Les années passent, Diego Godín, lui, n’a pas bougé malgré les changements à ses côtés. La raison est simple : l’Uruguayen a accepté de s’abandonner aux ordres de son guide, aux valeurs de l’Atlético. Et l’histoire lui a rendu les lauriers : sur ce but décisif contre le Barça en mai 2014, ses performances monstrueuses contre les mêmes Catalans l’an passé en C1 ou sur cette saleté affichée sur le visage en permanence.

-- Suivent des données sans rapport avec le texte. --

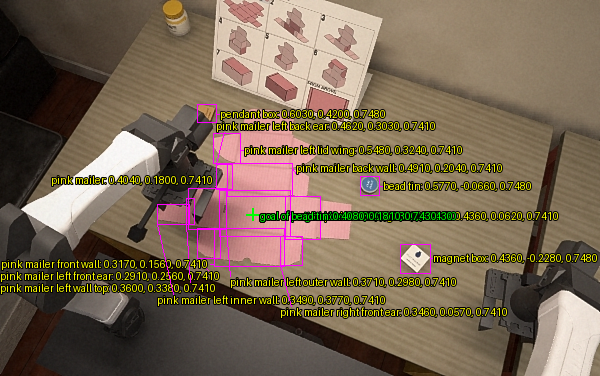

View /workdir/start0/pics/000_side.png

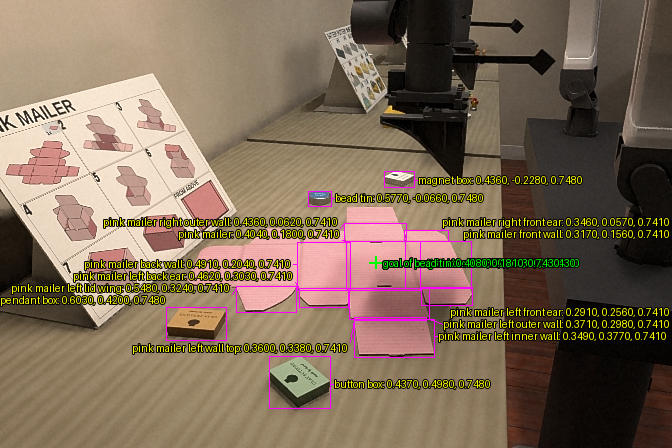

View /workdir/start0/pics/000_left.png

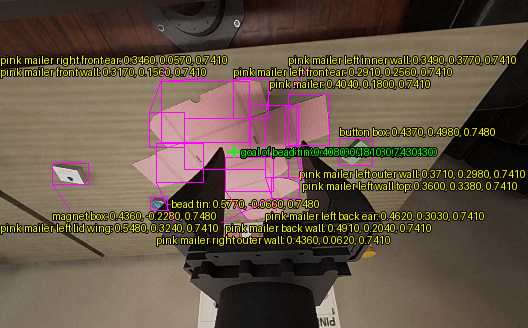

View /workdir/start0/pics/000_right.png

Combattre est dans le sang d’un Uruguayen, c’est devenu une raison de vivre pour Godín qui est aujourd’hui le nom que l’on avance pour parler de l’âme de l’Atlético, mais aussi pour évoquer ce que doit être un défenseur central moderne. Pas forcément un mec qui va vite, mais qui sait se placer. Diego Godín n’est pas le meilleur relanceur, mais il est le plus sécurisant, il n’est pas le plus imposant, mais est le plus puissant dans les airs. Car il aime souffrir et l’affirme souvent. S’il est aujourd’hui devenu intouchable, c’est qu’il a su devenir maître de ce qu’il appelle son « monde » , celui des derniers rideaux. Godín n’est pas poète, mais a le sens des mots. C’est aussi une certaine conception du football moderne : celle où le verbe a encore plus de sens que le chiffre. Celle d’une école où il est définitivement le meilleur à son poste. Sans lumière, mais avec la langue tirée dans un silence où il s’est habitué à combattre.